With Covid studies, the quality of the evidence matters | David Spiegelhalter and Anthony Masters

In The Adventure of the copper beeches, the detective says, "Data! Data! Data! I cannot make bricks without clay. Recent claims of benefits from wearing masks and using ivermectin depended on low-quality clay.

It cannot make silk purses out of sows' ears, but it can pool the results from many studies. A recent British Medical Journal review looked at six studies and estimated a 53% reduction in risk. The smallest effect was a reduction in the number of infections. An analysis of US states00057-2/fulltext and a survey of about 8,000 Chinese adults in early 2020 were theaviest studies, but their editorial highlighted the risks of confounding variables and the impossibility of disentangling the effects of infections. This review found a similar reduction in hand washing.

The estimated effect dissipated after removing studies with a high risk of bias.

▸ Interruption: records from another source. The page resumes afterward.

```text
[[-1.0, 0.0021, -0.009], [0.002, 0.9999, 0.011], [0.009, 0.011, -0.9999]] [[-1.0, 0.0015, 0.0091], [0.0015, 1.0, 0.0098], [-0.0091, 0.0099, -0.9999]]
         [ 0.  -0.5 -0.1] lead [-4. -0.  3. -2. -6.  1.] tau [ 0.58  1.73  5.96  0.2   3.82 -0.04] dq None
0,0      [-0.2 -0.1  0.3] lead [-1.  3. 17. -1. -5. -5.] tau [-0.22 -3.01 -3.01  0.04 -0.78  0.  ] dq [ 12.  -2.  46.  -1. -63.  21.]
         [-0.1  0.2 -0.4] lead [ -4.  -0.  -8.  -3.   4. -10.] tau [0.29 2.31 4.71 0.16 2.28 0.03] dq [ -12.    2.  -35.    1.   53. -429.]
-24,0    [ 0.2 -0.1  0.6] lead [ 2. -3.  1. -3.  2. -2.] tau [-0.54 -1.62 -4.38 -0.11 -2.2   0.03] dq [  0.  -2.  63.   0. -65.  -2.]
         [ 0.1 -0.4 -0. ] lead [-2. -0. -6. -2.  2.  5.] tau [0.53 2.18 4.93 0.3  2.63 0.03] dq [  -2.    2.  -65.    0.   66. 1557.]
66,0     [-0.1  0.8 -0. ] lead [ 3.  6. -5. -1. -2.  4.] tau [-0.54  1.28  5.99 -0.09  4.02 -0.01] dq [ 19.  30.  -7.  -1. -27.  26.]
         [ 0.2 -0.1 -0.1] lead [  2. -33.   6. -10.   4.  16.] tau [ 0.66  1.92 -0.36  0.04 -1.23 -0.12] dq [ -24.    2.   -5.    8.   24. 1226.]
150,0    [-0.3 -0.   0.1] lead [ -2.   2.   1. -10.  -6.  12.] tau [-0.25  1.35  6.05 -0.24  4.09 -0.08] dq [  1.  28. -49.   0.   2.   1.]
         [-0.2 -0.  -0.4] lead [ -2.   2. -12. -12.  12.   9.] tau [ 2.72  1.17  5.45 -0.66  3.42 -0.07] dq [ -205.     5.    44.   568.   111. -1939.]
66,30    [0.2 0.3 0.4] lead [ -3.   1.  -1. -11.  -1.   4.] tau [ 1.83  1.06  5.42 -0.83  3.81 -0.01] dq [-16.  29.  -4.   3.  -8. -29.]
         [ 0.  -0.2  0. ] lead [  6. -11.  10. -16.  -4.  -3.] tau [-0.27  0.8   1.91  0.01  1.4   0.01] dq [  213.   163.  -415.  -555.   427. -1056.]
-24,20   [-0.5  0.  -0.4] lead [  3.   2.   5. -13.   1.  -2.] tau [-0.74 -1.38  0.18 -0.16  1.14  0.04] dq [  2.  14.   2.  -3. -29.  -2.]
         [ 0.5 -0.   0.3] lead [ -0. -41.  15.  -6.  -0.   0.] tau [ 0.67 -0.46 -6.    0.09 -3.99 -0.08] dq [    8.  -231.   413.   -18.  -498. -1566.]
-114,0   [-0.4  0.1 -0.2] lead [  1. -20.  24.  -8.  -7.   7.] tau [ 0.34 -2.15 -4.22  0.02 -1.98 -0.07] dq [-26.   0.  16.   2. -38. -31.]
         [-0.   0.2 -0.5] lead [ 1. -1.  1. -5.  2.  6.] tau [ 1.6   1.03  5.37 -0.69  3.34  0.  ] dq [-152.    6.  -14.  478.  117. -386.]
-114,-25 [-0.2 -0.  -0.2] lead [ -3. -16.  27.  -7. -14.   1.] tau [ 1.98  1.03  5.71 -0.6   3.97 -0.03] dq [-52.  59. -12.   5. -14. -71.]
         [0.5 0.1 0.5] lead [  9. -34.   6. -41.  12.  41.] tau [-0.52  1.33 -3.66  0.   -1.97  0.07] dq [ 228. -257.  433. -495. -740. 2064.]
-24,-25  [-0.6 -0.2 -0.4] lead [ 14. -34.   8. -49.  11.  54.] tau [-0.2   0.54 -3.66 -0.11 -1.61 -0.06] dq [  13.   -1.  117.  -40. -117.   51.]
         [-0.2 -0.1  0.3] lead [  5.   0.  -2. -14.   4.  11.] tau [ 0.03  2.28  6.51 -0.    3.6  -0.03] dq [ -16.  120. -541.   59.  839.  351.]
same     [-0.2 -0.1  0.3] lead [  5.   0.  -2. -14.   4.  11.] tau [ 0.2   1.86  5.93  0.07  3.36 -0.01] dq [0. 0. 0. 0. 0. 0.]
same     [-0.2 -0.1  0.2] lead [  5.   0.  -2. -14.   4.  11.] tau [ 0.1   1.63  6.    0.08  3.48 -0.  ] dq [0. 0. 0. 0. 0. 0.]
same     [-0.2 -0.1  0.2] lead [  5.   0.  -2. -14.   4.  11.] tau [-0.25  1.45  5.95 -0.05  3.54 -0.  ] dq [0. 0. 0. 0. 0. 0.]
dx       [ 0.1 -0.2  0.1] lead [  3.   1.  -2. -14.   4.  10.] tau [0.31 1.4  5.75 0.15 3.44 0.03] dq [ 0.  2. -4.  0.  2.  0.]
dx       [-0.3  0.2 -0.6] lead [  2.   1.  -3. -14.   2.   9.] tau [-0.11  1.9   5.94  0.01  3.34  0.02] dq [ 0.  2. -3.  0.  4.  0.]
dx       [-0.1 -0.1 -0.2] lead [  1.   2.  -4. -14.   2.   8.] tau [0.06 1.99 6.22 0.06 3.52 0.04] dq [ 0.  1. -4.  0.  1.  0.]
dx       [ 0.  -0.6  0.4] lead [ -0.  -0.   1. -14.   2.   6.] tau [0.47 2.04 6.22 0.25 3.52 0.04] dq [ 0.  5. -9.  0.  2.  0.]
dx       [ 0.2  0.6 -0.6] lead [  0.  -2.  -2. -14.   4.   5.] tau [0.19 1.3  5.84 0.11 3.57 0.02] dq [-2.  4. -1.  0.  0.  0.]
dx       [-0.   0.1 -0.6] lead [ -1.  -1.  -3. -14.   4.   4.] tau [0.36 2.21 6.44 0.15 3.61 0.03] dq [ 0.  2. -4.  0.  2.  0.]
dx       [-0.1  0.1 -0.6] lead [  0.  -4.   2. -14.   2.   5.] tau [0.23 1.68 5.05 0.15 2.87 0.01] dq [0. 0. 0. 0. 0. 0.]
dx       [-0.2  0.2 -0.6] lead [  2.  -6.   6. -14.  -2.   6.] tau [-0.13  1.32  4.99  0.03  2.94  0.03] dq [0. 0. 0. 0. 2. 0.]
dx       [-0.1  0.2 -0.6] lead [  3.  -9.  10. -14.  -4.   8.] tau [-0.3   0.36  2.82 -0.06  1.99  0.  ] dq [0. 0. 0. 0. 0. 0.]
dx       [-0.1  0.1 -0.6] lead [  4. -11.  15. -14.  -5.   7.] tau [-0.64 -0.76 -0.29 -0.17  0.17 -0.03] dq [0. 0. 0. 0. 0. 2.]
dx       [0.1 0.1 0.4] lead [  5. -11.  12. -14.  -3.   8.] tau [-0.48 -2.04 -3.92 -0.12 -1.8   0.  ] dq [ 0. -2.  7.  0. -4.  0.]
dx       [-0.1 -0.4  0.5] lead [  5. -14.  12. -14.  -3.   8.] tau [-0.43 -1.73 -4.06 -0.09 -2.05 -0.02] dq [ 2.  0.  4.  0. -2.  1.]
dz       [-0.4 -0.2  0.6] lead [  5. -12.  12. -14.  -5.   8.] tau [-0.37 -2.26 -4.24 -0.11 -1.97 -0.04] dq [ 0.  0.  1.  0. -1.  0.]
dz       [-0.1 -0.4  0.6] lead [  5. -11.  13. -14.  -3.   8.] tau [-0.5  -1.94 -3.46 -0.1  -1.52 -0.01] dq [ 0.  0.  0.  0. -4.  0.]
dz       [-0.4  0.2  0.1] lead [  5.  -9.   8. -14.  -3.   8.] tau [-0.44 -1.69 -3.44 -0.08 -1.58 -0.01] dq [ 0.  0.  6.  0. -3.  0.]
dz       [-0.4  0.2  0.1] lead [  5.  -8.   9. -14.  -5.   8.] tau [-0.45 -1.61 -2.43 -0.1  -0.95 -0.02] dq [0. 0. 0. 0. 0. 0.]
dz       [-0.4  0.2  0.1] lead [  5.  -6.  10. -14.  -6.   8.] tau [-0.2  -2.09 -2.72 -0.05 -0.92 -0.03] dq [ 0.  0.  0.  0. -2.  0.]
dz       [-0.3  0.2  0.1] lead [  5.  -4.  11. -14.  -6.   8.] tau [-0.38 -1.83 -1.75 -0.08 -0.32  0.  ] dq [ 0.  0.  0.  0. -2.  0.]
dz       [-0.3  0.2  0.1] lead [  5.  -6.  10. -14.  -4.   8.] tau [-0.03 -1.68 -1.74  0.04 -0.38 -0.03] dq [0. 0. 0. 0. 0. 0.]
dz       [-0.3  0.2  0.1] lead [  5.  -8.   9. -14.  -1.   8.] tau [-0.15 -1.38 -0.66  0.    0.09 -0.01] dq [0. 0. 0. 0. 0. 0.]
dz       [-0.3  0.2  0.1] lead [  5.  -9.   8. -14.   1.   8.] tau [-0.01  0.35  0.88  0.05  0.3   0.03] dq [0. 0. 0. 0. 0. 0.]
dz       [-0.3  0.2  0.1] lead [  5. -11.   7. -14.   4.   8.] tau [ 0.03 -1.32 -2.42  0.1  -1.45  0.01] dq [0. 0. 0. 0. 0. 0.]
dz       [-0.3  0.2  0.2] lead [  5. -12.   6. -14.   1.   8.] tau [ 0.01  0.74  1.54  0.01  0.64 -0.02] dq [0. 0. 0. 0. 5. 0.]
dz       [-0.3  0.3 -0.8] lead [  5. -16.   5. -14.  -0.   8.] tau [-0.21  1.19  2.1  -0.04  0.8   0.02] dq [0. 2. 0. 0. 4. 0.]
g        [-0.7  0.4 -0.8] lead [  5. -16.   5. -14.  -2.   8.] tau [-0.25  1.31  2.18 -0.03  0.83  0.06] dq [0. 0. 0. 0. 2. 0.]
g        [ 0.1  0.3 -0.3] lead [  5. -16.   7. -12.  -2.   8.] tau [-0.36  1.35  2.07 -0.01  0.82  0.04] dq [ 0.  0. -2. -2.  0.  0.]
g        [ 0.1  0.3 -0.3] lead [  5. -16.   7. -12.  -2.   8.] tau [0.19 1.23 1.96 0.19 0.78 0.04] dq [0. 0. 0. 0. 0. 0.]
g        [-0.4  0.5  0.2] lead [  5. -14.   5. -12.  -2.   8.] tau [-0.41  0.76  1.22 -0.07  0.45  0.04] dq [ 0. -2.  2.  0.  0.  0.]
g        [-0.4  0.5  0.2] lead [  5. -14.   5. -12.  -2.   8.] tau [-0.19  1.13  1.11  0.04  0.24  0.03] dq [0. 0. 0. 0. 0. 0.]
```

It is difficult to imagine a randomized trial of the effects of mask-wearing. It should be easier to evaluate ivermectin, a cheap, anti-parasitic drug, which is heavily promoted as an overlooked treatment for Covid-19, if you look at these. A meta-analysis found that ivermectin reduced Covid-19 mortality by over 50%. There have been concerns over major errors and fraud in some analyses after a preprint server withdrew the largest study. After removing studies with a high risk of bias, the estimated mortality effect dissipated, so no firm conclusions can be drawn.

Huge effort has been put into scrutinising ivermectin research, even leading to an intriguing observation the drug appears to work in countries with a high prevalence of roundworm, whereas what is needed are the kind of good-quality studies that finally laid the claims about hydroxychloro Fortunately, these are under way.

The Winton Centre for Risk and Evidence Communication is chaired by David Spiegelhalter. The Royal Statistical Society has a statistical ambassador.